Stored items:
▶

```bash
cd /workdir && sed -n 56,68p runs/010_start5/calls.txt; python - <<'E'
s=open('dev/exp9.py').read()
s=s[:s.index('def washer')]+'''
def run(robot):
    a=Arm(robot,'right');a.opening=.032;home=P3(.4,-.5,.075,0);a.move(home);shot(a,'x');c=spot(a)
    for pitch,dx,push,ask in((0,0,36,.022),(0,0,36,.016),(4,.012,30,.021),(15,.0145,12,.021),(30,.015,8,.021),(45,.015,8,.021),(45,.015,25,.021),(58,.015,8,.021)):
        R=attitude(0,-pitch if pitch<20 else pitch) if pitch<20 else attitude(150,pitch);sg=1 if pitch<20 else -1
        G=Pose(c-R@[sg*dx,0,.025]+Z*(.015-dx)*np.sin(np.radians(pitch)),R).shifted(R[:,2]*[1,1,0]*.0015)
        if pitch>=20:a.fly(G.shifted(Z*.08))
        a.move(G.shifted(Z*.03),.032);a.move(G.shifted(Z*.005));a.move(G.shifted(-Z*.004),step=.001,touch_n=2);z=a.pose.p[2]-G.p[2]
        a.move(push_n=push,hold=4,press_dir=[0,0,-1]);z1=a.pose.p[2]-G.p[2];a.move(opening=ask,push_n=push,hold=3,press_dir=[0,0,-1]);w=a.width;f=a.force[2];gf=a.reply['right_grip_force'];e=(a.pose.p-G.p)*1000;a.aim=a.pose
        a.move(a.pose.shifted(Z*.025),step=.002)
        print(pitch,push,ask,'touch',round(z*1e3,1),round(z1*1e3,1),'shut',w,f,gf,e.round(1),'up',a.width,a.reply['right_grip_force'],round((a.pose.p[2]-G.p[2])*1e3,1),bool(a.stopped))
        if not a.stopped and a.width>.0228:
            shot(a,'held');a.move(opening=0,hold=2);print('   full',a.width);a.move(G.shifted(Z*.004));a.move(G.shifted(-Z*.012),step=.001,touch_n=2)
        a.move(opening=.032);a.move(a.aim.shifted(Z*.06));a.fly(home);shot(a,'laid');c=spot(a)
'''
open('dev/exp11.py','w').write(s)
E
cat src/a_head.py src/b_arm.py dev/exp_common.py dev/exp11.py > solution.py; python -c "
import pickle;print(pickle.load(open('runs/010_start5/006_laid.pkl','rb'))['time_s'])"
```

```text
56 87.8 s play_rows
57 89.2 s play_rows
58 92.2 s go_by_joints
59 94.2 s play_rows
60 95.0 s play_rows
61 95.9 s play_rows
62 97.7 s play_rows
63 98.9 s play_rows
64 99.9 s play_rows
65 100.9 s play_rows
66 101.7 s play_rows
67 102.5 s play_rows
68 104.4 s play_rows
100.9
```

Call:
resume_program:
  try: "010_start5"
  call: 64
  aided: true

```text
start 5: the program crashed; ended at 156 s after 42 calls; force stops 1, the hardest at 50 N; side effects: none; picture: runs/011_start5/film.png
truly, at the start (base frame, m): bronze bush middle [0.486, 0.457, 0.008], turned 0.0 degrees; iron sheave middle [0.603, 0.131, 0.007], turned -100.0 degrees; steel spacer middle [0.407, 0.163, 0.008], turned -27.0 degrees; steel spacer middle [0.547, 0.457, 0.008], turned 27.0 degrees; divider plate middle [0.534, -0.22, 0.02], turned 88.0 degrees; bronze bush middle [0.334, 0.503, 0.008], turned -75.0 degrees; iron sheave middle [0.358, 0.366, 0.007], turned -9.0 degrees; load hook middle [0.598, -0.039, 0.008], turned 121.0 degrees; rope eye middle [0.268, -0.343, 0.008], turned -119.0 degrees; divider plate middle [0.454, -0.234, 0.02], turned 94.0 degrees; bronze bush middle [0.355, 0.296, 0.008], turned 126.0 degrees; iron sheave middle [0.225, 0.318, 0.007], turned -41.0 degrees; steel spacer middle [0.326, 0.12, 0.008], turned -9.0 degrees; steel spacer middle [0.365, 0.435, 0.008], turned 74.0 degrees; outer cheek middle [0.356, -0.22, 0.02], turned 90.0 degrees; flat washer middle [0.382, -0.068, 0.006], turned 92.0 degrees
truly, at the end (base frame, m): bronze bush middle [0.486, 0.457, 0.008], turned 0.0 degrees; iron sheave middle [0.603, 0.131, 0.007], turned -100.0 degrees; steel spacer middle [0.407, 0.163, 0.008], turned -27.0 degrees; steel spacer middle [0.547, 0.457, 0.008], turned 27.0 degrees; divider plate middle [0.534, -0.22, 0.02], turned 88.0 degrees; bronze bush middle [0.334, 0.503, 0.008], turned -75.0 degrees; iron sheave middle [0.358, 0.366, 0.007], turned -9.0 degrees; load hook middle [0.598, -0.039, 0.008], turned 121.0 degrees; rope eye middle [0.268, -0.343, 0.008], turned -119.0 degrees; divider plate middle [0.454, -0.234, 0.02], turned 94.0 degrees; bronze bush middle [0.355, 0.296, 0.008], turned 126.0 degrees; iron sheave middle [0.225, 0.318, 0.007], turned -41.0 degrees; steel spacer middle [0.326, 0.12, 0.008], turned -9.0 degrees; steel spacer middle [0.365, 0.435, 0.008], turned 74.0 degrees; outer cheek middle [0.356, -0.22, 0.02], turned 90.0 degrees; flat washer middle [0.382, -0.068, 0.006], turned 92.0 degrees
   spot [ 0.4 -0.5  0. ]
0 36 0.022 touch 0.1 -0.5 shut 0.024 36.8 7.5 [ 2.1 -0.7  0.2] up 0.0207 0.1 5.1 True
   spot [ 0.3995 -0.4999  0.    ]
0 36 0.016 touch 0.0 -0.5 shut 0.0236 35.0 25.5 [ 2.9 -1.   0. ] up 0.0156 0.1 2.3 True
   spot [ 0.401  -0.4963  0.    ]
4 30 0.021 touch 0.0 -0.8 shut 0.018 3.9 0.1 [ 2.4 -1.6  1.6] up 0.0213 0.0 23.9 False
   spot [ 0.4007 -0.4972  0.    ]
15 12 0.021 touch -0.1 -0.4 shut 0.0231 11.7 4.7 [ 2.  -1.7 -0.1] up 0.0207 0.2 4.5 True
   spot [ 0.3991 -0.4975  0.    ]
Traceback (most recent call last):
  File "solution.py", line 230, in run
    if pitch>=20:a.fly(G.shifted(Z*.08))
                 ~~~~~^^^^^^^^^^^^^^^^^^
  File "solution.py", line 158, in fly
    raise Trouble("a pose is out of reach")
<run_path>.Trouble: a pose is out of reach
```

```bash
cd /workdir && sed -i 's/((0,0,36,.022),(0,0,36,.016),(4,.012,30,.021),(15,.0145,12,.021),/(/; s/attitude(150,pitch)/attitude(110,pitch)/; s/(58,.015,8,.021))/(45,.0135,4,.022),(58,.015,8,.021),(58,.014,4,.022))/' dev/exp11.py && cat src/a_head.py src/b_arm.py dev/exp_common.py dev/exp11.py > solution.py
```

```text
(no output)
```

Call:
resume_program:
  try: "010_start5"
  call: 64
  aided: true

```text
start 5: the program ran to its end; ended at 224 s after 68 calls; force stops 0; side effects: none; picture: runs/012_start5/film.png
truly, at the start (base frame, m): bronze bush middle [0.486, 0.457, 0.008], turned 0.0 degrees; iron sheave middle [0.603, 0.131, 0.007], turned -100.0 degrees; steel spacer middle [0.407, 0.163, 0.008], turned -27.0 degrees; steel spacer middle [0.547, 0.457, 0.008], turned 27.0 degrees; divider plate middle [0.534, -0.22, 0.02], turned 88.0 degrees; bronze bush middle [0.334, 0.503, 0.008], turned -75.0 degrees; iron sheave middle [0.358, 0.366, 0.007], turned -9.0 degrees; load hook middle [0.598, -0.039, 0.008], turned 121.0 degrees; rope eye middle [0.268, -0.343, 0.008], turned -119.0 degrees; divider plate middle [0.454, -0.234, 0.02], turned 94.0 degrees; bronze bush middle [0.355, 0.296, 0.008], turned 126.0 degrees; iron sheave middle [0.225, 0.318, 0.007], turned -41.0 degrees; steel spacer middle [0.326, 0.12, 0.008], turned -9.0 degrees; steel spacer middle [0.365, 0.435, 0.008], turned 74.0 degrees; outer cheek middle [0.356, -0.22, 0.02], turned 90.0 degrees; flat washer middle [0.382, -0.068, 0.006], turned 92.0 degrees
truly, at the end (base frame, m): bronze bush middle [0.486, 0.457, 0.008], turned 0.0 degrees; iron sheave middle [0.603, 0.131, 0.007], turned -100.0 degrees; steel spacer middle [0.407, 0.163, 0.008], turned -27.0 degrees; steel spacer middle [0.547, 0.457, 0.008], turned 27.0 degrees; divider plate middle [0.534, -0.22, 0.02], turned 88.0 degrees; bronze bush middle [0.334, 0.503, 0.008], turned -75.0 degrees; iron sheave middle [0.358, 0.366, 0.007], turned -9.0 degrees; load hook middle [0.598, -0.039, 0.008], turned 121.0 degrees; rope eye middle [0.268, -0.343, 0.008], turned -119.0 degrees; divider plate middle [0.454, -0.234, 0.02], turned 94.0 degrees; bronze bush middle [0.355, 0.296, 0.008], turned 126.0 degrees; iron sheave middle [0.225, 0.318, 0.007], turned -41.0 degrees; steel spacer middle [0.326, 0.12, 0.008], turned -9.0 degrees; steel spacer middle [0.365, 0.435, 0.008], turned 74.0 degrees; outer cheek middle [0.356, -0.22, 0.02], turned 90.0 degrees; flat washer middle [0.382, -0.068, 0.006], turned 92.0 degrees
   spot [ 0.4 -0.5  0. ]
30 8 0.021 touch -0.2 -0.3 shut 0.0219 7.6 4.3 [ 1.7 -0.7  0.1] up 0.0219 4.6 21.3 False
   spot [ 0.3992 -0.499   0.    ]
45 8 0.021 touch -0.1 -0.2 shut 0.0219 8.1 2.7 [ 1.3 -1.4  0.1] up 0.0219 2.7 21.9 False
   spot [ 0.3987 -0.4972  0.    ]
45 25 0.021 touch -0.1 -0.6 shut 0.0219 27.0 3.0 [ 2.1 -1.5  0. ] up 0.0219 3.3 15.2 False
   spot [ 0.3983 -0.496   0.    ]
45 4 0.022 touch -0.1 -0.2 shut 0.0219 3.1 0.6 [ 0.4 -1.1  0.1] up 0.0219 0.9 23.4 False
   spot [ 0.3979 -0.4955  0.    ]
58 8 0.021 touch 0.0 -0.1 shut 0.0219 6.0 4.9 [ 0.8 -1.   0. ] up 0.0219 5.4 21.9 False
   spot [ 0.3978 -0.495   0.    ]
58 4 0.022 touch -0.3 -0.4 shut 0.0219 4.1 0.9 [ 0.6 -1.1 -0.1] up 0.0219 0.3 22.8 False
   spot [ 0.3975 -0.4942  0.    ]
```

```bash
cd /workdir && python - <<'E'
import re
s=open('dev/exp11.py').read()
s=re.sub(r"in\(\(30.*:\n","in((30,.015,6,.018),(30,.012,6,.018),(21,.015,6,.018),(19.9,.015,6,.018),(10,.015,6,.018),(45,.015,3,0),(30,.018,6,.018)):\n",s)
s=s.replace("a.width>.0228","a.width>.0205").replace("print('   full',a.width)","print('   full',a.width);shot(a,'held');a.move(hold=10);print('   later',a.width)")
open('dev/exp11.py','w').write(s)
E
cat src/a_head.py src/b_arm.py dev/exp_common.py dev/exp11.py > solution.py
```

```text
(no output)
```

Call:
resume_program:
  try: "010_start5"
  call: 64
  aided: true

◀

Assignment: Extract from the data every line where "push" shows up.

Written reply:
    for pitch,dx,push,ask in((0,0,36,.022),(0,0,36,.016),(4,.012,30,.021),(15,.0145,12,.021),(30,.015,8,.021),(45,.015,8,.021),(45,.015,25,.021),(58,.015,8,.021)):
        a.move(push_n=push,hold=4,press_dir=[0,0,-1]);z1=a.pose.p[2]-G.p[2];a.move(opening=ask,push_n=push,hold=3,press_dir=[0,0,-1]);w=a.width;f=a.force[2];gf=a.reply['right_grip_force'];e=(a.pose.p-G.p)*1000;a.aim=a.pose
        print(pitch,push,ask,'touch',round(z*1e3,1),round(z1*1e3,1),'shut',w,f,gf,e.round(1),'up',a.width,a.reply['right_grip_force'],round((a.pose.p[2]-G.p[2])*1e3,1),bool(a.stopped))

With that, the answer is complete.